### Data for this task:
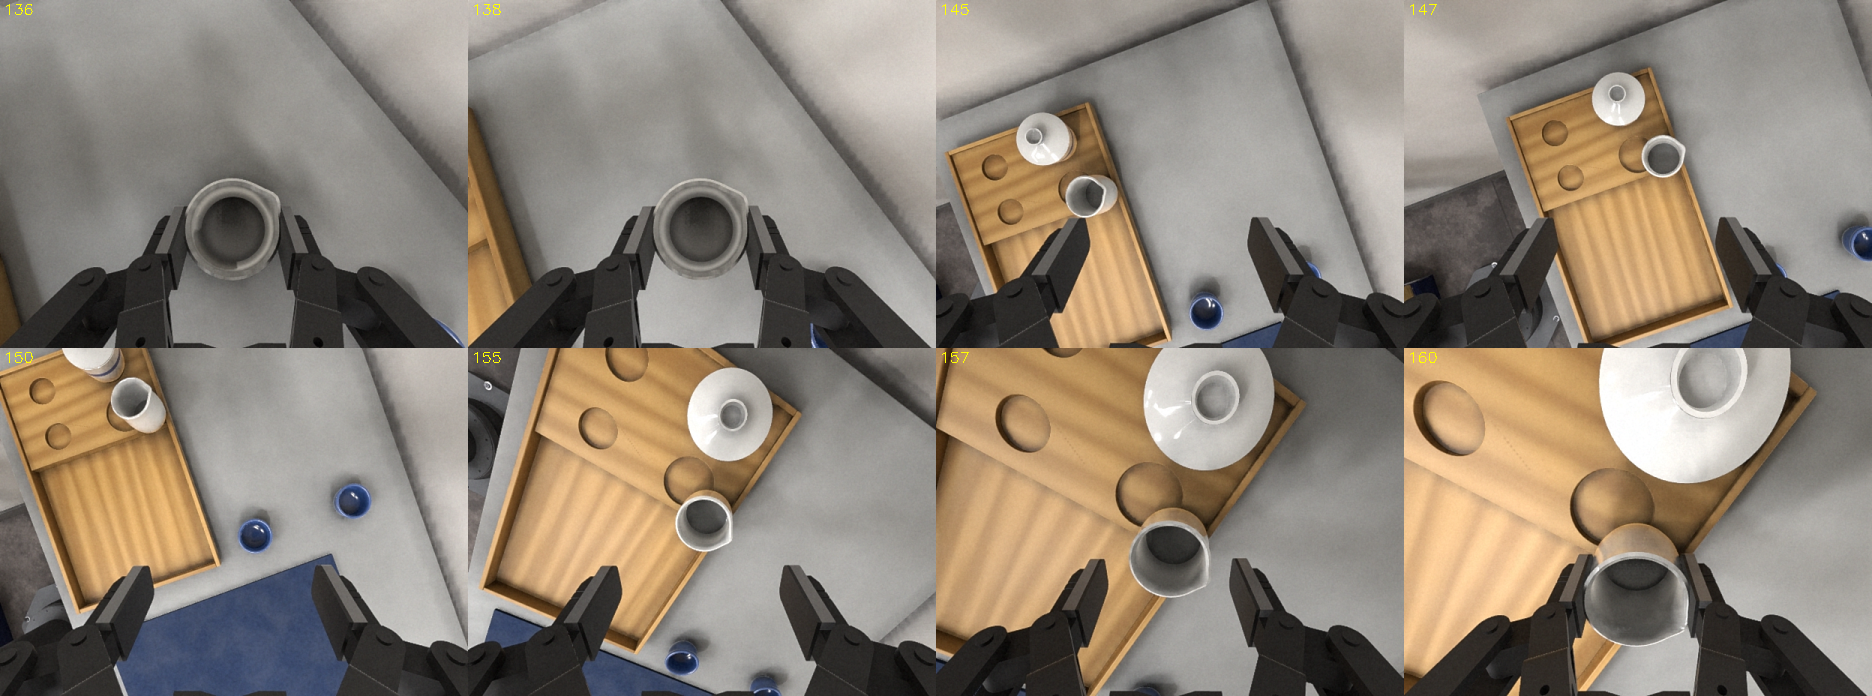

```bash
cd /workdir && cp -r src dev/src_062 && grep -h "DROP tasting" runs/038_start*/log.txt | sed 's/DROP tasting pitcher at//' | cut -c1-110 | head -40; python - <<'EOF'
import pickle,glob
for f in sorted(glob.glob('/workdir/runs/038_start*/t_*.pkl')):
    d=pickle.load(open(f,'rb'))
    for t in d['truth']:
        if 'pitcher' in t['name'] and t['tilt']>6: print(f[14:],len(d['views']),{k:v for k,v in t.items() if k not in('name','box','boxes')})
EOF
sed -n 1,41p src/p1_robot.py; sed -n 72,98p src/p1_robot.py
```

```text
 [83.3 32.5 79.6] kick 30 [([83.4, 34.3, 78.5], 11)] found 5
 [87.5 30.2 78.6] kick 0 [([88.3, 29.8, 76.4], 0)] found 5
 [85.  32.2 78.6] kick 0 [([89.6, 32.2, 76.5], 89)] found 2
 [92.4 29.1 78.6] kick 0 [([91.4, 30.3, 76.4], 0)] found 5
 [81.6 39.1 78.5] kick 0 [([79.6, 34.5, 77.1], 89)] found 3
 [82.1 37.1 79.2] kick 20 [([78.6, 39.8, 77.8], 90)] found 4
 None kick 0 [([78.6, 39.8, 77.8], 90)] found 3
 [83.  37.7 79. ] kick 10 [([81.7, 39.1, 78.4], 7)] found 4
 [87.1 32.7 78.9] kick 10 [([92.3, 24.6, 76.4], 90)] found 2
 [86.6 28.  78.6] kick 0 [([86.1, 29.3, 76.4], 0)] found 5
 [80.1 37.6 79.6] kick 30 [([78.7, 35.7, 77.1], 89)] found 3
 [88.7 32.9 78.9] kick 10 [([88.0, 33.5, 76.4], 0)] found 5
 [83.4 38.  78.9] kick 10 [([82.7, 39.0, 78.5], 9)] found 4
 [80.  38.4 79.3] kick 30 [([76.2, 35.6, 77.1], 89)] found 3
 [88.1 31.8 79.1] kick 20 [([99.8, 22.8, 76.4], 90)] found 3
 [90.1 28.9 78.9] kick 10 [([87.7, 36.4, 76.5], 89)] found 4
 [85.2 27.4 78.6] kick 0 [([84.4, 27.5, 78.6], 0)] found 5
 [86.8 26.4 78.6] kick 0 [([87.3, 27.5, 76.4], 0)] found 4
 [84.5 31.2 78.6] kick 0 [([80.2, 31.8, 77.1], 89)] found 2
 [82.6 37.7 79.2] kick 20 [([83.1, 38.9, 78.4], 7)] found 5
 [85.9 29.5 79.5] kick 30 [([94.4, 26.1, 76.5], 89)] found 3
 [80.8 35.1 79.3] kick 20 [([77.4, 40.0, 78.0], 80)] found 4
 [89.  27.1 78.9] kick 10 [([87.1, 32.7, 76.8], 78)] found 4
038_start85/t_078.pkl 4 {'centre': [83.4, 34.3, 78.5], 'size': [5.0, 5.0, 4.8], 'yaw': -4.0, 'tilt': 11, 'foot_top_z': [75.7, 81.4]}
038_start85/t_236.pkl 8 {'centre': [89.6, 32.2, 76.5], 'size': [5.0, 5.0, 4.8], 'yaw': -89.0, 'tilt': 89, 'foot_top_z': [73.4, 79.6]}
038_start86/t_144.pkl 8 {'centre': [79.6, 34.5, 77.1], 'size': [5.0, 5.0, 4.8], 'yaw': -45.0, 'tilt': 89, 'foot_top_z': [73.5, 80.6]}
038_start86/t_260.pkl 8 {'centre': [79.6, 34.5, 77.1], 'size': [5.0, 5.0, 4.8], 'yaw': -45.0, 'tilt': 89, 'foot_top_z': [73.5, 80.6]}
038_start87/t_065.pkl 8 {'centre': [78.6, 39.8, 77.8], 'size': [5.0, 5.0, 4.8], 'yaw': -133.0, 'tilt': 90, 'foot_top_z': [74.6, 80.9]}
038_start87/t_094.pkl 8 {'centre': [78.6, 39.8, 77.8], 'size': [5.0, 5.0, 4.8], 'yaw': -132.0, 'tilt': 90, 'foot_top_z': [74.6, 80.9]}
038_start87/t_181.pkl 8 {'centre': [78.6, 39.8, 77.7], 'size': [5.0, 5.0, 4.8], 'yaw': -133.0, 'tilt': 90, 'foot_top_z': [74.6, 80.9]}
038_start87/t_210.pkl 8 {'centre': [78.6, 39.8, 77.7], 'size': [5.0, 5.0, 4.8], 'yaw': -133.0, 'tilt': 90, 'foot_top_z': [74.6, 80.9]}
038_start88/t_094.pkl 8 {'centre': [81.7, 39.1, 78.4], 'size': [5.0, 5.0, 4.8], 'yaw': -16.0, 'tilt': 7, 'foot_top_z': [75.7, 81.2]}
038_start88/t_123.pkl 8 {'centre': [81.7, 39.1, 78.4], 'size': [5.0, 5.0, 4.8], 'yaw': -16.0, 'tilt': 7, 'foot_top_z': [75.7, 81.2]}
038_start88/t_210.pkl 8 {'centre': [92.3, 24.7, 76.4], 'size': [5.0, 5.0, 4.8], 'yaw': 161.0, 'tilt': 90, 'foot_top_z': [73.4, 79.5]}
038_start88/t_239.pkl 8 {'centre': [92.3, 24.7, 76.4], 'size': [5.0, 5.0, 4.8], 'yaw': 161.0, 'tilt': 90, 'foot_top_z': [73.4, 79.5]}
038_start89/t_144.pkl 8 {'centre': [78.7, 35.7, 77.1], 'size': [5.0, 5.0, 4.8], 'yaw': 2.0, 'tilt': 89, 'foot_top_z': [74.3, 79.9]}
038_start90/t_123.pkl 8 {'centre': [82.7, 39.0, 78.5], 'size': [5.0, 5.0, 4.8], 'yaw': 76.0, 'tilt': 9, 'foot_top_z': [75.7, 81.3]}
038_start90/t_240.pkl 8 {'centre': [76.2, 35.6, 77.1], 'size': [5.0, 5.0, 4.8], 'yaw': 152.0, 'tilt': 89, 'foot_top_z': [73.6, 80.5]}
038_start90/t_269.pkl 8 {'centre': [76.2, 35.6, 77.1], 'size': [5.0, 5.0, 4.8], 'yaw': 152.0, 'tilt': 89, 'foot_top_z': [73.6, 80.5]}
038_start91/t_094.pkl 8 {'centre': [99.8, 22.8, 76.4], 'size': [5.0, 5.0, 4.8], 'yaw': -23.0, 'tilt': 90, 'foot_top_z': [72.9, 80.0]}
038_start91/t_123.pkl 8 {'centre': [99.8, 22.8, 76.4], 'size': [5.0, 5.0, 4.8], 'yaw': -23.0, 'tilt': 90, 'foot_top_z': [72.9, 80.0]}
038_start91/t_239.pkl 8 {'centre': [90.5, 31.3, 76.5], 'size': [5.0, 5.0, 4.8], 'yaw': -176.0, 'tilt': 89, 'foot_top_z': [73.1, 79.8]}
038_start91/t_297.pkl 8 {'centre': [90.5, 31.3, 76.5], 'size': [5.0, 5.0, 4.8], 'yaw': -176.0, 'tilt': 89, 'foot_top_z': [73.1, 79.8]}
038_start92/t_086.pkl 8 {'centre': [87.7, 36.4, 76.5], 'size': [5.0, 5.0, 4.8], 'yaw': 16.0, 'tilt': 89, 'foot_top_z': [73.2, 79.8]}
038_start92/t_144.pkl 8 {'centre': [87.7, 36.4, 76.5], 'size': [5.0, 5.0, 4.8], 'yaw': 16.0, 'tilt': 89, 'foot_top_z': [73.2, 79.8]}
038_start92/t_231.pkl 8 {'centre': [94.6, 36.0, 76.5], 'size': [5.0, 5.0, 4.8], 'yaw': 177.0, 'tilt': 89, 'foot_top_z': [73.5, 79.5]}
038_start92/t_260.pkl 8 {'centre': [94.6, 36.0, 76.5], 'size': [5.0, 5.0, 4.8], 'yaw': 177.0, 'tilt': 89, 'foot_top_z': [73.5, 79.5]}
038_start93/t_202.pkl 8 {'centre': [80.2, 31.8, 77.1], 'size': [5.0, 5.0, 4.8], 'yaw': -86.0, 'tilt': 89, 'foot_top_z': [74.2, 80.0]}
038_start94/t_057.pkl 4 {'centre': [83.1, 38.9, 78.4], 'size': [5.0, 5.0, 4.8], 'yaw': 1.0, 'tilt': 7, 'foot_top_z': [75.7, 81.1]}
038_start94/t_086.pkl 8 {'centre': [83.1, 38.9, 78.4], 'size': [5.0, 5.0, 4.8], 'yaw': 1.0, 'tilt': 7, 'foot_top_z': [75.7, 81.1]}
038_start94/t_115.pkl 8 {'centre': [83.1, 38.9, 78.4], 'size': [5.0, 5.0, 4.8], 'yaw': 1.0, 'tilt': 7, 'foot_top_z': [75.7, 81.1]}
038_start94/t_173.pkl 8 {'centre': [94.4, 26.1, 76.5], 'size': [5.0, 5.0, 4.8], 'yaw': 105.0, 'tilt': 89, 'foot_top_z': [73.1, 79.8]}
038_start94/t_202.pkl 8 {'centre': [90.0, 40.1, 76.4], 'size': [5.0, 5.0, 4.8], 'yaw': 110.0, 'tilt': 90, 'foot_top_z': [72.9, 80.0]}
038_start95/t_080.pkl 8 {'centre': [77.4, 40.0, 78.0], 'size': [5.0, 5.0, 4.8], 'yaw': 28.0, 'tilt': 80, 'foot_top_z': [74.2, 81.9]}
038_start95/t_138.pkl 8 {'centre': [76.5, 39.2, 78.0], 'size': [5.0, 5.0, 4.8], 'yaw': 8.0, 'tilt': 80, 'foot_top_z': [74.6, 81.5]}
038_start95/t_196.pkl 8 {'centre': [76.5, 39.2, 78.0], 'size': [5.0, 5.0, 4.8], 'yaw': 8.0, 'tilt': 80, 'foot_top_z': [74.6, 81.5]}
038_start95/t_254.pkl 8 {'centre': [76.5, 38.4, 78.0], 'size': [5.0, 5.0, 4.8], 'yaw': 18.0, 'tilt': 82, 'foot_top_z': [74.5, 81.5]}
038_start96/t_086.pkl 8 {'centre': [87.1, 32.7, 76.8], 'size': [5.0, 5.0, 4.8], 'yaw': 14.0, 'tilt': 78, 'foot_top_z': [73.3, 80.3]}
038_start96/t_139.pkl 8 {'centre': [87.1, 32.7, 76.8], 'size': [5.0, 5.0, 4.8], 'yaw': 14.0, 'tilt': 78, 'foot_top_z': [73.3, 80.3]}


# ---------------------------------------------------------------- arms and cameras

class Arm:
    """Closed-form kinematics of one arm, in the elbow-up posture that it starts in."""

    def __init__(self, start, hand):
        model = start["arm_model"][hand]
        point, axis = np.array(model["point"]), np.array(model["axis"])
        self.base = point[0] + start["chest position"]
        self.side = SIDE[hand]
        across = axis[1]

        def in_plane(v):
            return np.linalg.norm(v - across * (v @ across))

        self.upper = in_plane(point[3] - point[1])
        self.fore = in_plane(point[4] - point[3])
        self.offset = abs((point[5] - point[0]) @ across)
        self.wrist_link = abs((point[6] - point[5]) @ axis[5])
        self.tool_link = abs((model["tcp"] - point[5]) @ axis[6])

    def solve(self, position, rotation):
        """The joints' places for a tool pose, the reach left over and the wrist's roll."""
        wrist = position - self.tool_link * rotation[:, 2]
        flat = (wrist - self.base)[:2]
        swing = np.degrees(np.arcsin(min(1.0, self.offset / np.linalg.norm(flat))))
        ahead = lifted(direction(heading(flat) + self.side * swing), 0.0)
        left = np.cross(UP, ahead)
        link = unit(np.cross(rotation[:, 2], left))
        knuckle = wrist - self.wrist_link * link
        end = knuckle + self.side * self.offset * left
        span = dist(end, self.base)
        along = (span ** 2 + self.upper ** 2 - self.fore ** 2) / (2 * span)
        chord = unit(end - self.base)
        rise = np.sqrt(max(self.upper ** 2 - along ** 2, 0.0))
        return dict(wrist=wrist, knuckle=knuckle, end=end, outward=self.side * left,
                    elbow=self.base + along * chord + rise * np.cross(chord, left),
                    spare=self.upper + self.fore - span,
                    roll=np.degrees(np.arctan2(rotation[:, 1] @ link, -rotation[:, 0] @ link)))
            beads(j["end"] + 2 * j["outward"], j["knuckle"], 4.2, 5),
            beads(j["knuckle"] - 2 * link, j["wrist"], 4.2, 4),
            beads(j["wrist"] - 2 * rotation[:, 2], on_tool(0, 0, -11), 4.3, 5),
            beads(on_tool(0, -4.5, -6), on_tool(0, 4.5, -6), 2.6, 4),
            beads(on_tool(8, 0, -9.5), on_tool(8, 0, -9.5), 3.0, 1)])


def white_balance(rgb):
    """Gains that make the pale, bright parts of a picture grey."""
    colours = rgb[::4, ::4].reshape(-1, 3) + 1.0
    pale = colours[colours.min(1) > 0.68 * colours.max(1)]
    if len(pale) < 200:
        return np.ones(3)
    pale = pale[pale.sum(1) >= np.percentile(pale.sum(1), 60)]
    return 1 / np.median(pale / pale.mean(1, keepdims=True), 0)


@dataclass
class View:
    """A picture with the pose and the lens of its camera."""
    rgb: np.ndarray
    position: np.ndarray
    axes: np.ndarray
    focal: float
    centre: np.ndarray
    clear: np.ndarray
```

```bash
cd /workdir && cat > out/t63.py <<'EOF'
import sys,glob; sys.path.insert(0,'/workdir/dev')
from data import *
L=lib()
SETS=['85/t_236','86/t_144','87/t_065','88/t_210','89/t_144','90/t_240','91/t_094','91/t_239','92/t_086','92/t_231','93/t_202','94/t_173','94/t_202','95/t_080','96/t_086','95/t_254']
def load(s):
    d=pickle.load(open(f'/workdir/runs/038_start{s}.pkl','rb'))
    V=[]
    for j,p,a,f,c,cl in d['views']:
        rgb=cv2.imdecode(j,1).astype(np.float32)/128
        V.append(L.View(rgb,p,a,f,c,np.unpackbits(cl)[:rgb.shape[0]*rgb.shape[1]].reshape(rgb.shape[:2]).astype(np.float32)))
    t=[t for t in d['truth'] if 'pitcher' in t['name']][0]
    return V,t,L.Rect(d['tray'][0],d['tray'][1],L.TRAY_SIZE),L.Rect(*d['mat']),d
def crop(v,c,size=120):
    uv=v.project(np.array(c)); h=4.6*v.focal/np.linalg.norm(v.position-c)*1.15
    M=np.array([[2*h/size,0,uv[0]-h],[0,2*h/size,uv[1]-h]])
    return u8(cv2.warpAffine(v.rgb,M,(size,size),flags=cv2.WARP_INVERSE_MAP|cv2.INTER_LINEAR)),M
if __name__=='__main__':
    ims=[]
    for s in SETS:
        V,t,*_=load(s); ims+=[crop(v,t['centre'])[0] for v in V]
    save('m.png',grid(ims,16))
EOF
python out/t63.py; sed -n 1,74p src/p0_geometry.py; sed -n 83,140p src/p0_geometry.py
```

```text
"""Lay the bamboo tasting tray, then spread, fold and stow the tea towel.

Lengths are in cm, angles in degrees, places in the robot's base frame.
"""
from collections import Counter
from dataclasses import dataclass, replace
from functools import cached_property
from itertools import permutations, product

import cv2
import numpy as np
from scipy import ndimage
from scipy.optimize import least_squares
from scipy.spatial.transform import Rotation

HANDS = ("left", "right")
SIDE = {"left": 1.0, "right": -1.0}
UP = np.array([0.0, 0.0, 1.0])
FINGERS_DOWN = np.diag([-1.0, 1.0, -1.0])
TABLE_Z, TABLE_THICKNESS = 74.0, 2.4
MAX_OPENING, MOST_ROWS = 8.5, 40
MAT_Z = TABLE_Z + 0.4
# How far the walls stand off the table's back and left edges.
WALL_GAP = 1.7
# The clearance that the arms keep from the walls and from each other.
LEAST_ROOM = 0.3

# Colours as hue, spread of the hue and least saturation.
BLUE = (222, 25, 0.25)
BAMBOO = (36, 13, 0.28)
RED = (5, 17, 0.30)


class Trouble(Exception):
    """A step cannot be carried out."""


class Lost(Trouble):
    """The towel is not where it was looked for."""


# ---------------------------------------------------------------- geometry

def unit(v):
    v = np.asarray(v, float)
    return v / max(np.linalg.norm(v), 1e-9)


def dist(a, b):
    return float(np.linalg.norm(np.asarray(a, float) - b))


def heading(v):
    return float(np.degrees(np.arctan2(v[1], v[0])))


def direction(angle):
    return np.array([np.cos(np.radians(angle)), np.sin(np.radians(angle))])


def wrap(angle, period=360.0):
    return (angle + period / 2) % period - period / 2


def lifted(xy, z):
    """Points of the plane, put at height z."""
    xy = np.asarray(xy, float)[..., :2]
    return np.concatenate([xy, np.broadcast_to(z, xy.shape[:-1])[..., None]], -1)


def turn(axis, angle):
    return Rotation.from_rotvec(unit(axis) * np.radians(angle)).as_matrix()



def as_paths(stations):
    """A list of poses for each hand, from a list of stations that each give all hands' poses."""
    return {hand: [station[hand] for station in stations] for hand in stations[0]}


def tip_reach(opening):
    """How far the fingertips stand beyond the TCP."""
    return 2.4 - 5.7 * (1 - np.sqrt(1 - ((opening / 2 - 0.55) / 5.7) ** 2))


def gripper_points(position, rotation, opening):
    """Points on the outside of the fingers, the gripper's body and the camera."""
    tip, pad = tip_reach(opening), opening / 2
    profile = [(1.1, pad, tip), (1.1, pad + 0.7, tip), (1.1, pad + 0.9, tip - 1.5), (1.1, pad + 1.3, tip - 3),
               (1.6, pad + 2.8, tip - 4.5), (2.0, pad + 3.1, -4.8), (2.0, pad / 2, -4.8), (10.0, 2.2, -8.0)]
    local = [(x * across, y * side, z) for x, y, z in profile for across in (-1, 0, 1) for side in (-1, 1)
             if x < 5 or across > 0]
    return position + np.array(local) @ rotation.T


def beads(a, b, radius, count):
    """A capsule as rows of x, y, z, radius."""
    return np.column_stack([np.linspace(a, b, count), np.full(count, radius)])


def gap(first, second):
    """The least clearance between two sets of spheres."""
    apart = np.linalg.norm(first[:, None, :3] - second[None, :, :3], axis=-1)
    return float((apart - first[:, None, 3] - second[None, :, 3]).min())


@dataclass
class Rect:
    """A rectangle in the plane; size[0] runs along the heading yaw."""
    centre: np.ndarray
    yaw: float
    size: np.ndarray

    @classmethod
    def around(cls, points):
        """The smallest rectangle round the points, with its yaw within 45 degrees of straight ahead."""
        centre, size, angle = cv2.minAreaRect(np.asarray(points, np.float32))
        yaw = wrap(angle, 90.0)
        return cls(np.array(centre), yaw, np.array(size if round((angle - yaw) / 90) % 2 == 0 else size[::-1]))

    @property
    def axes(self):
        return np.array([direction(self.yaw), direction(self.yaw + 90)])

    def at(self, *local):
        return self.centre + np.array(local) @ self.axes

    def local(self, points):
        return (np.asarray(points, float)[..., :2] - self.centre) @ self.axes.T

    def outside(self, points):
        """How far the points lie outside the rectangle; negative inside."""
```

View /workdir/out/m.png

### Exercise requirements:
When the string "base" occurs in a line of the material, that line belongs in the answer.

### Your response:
        self.base = point[0] + start["chest position"]
        flat = (wrist - self.base)[:2]
        span = dist(end, self.base)
        chord = unit(end - self.base)
                    elbow=self.base + along * chord + rise * np.cross(chord, left),
Lengths are in cm, angles in degrees, places in the robot's base frame.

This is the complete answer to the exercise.